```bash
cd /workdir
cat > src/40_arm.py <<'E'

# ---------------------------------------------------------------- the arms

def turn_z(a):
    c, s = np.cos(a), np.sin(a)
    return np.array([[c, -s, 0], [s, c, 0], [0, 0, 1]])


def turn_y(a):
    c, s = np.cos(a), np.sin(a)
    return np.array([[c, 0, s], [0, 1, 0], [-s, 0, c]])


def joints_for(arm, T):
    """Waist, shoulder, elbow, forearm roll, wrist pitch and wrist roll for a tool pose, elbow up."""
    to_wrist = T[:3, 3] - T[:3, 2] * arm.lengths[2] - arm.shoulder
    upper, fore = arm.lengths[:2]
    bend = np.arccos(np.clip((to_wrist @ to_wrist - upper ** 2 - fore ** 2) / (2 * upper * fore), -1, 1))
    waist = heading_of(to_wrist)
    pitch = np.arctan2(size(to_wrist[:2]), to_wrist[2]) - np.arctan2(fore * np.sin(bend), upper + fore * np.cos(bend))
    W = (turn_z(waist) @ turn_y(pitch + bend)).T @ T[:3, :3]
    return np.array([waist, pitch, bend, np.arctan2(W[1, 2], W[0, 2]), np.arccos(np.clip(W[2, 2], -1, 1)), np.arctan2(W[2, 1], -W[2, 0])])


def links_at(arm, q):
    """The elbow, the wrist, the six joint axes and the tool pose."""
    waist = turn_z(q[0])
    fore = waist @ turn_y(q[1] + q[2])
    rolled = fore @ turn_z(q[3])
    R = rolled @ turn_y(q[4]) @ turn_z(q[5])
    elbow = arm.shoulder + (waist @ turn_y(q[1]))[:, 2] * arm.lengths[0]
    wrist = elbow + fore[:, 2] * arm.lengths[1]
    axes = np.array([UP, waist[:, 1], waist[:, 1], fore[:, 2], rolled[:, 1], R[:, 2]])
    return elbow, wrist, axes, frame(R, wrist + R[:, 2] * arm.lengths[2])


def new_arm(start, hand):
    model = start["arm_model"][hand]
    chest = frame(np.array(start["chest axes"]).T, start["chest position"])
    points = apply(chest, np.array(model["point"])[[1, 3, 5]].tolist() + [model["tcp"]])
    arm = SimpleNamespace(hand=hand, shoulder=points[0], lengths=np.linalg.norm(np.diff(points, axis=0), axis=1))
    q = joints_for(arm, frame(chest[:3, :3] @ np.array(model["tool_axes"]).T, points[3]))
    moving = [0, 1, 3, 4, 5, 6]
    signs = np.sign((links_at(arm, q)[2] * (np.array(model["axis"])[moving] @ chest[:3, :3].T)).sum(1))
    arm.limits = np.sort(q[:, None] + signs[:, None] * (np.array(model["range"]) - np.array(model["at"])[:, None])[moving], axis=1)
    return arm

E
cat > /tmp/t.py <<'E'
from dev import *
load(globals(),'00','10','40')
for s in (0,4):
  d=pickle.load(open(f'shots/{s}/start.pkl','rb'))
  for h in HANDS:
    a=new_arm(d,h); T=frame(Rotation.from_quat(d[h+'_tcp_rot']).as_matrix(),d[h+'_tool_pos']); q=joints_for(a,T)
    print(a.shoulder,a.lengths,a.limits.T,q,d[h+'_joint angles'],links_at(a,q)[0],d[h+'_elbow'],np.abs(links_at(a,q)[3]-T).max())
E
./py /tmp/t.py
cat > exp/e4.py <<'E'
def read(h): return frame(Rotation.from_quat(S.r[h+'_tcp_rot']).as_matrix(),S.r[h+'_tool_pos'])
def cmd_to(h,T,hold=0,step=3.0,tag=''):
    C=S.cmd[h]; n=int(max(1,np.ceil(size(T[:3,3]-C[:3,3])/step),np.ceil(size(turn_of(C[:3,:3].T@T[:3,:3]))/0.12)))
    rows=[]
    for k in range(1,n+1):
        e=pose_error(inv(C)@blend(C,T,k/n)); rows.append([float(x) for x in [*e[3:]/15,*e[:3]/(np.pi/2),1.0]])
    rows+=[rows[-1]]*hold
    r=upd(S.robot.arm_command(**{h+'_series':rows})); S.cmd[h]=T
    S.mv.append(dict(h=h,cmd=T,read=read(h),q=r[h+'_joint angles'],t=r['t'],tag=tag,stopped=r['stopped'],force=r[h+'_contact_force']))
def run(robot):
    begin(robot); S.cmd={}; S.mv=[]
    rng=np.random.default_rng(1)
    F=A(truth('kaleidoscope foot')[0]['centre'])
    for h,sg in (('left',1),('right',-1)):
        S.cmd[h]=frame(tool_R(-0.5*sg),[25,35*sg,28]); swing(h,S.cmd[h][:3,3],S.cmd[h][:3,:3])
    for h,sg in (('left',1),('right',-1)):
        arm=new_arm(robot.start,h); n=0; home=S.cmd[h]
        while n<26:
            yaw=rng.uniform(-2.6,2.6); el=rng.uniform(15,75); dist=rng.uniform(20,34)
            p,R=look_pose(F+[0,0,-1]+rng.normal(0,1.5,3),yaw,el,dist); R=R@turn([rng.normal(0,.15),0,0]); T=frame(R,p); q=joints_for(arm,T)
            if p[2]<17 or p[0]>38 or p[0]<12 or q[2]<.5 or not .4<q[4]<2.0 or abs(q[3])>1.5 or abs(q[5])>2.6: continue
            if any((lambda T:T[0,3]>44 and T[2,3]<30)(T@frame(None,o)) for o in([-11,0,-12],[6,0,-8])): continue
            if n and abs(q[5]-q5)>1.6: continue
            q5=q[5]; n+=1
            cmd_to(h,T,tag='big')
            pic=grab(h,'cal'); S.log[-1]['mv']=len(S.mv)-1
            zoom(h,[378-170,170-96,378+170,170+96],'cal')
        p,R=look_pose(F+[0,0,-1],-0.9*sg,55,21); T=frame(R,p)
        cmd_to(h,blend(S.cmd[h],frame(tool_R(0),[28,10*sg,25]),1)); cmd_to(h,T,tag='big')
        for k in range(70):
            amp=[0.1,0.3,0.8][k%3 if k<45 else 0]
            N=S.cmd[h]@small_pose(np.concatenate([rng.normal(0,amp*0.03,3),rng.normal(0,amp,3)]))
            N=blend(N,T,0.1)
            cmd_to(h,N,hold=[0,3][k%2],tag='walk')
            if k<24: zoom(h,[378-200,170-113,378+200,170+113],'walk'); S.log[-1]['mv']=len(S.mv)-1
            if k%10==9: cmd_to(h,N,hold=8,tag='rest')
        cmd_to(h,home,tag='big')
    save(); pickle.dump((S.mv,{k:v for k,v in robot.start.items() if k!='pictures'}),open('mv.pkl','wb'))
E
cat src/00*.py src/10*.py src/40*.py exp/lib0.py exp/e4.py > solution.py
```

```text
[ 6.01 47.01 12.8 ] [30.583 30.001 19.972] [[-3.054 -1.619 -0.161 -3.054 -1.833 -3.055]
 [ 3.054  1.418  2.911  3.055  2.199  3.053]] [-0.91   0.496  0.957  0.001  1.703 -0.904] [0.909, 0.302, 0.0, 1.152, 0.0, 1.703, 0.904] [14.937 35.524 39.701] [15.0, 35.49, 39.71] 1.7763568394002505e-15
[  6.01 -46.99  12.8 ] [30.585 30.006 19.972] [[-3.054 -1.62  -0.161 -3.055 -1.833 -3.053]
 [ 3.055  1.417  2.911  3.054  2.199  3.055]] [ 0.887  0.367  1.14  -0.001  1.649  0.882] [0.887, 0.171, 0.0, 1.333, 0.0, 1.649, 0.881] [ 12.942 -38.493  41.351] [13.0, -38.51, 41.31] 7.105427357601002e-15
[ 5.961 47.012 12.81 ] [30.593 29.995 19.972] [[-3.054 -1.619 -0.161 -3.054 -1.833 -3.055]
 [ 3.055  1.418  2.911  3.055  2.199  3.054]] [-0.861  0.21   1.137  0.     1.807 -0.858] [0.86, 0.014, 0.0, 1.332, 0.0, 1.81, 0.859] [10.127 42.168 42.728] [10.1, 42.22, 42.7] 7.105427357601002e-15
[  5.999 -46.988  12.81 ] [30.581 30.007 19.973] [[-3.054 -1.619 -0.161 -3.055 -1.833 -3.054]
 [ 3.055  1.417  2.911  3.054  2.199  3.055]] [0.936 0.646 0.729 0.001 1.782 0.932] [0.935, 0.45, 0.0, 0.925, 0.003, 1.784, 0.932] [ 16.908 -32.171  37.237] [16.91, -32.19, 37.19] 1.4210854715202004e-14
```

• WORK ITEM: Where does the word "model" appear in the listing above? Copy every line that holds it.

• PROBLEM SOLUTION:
    model = start["arm_model"][hand]
    points = apply(chest, np.array(model["point"])[[1, 3, 5]].tolist() + [model["tcp"]])
    q = joints_for(arm, frame(chest[:3, :3] @ np.array(model["tool_axes"]).T, points[3]))
    signs = np.sign((links_at(arm, q)[2] * (np.array(model["axis"])[moving] @ chest[:3, :3].T)).sum(1))
    arm.limits = np.sort(q[:, None] + signs[:, None] * (np.array(model["range"]) - np.array(model["at"])[:, None])[moving], axis=1)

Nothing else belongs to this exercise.